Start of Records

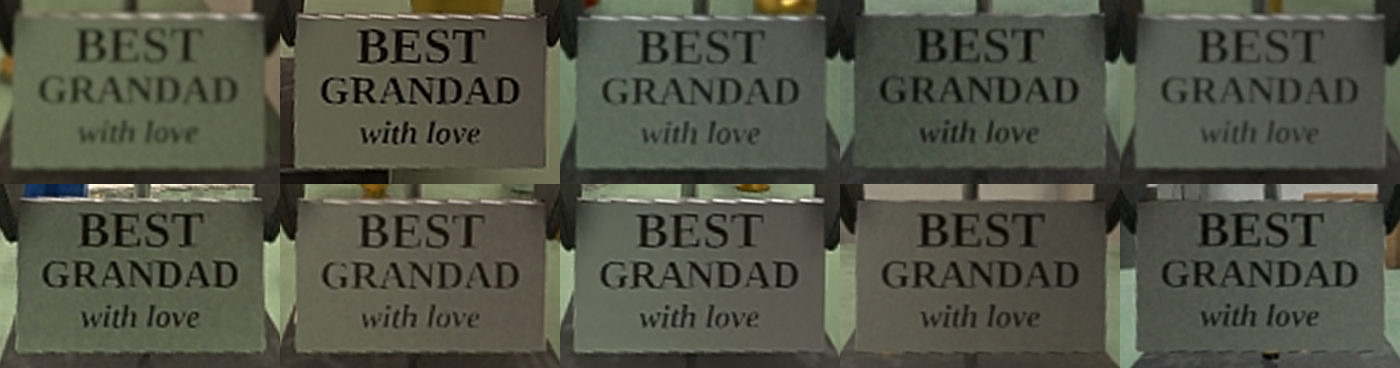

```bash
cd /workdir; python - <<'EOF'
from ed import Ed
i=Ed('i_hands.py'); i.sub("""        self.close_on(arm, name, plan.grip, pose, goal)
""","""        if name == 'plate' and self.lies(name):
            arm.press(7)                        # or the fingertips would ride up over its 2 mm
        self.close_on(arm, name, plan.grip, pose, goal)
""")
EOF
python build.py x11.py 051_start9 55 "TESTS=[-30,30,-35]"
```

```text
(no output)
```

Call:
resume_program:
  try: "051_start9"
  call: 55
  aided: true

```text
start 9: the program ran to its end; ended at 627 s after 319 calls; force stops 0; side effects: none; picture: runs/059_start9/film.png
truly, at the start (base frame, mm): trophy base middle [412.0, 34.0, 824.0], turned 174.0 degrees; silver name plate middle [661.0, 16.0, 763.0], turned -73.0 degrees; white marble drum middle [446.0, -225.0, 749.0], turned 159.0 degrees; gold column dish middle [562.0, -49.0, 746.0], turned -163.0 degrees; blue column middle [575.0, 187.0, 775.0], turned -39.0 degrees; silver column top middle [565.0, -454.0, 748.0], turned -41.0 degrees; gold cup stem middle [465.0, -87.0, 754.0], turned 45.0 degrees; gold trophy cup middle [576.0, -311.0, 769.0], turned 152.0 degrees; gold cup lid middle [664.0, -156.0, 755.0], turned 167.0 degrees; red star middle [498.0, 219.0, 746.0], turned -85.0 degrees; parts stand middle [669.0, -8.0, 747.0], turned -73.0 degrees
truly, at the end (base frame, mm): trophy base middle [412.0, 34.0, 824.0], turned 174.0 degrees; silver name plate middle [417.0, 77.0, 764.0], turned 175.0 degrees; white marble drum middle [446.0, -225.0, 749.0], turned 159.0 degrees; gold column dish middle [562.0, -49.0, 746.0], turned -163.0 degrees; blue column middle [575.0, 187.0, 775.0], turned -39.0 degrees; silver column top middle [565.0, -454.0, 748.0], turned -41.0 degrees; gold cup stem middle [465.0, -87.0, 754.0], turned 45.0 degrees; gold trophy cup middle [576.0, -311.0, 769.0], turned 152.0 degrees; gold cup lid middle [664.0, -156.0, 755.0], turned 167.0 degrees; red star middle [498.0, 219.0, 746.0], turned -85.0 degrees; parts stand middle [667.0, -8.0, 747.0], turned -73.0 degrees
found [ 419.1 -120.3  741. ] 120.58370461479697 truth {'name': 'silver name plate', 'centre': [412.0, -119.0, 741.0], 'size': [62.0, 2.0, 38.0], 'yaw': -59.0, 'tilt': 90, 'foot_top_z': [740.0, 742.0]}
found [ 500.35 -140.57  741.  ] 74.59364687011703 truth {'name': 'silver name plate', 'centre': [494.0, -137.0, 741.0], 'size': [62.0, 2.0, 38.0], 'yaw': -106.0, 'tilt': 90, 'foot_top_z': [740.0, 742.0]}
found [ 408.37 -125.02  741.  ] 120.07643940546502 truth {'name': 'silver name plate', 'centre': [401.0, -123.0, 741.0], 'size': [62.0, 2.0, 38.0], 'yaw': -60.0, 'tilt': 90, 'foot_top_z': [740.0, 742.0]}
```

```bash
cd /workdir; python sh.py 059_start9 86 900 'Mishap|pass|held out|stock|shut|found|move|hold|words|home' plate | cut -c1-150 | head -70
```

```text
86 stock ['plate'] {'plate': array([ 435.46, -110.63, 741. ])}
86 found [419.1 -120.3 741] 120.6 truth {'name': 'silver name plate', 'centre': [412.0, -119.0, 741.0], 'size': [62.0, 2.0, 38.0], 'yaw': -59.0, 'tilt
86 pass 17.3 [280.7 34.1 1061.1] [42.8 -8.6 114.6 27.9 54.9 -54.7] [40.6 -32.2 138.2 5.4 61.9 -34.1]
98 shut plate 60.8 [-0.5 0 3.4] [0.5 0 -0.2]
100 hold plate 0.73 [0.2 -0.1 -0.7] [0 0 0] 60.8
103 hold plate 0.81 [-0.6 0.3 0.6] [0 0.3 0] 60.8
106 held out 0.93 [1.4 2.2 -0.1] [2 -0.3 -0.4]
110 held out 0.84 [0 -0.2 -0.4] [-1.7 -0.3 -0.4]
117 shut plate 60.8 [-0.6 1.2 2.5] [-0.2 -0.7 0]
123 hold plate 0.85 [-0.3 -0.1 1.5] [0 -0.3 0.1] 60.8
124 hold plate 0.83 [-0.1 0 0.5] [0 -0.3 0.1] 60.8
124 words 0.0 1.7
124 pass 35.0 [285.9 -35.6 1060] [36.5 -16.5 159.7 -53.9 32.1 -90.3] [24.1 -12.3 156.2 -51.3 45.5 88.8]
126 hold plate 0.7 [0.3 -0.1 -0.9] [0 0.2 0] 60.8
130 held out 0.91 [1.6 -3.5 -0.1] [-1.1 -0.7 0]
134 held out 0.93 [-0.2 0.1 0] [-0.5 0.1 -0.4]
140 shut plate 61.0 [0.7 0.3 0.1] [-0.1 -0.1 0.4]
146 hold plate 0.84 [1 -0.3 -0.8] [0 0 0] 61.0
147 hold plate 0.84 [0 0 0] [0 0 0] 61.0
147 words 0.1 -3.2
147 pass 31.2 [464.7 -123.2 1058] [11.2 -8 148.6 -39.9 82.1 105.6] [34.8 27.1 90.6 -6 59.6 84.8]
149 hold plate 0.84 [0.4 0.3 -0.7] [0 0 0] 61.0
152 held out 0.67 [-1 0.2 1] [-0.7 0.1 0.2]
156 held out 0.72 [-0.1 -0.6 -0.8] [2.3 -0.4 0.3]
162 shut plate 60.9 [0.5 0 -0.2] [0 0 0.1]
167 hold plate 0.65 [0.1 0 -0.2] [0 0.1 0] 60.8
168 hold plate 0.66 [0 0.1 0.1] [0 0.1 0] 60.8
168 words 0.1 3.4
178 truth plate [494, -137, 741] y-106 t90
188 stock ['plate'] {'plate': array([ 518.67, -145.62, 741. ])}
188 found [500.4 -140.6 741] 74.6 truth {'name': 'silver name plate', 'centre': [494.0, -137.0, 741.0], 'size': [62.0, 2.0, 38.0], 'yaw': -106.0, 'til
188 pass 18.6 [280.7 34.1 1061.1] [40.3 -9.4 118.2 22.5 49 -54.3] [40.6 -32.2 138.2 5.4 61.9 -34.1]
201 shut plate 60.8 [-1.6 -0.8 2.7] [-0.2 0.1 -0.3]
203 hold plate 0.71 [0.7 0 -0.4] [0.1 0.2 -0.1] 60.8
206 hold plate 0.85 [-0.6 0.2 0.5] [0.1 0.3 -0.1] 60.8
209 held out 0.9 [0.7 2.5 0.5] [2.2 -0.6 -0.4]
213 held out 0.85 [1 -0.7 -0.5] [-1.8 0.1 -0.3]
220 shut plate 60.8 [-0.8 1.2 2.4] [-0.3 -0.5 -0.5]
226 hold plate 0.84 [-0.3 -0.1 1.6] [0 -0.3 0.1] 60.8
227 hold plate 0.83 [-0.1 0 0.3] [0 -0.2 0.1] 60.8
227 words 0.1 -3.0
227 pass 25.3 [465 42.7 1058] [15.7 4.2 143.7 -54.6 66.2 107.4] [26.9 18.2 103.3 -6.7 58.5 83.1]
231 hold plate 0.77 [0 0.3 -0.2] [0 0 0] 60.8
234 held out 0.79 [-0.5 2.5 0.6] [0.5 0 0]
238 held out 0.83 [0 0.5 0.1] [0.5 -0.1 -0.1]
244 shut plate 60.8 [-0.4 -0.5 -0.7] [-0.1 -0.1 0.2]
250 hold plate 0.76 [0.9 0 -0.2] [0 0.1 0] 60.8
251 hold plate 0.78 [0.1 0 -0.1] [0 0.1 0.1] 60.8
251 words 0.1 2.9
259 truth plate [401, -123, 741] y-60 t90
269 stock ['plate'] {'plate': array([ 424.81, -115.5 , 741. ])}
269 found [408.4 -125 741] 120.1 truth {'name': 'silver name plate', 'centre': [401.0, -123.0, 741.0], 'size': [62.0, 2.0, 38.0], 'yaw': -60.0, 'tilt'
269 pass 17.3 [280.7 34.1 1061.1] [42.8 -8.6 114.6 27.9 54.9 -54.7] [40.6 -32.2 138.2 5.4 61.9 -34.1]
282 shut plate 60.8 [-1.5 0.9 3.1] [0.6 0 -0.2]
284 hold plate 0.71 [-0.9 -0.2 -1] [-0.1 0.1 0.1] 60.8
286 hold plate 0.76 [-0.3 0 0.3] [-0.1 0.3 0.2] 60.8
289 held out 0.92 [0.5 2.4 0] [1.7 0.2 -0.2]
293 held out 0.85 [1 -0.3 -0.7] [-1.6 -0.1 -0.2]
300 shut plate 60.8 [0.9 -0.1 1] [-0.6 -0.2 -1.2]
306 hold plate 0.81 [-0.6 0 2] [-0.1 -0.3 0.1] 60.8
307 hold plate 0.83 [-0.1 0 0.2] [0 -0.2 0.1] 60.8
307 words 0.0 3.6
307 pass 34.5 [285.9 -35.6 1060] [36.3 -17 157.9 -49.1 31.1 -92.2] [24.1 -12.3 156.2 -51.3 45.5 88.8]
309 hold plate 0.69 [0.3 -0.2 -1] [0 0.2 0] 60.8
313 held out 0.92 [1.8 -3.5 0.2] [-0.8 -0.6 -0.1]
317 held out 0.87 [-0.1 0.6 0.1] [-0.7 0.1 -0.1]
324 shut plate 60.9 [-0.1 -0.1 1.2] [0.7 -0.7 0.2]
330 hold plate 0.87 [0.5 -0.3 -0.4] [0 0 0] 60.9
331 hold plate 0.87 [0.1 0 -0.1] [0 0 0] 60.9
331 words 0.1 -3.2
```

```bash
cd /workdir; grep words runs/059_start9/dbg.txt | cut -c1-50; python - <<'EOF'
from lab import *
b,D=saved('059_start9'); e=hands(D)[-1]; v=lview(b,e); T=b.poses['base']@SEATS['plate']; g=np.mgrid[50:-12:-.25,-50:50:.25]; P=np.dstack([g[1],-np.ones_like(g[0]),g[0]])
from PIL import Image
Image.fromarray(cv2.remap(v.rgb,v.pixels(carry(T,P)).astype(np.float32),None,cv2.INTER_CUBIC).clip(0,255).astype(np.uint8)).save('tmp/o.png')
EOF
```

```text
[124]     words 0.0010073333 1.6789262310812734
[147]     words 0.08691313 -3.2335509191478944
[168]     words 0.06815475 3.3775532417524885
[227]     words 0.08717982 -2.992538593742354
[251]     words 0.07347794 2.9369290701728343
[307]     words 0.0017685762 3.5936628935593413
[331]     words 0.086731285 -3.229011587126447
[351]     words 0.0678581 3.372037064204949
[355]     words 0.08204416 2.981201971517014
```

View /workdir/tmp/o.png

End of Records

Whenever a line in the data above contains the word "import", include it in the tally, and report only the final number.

3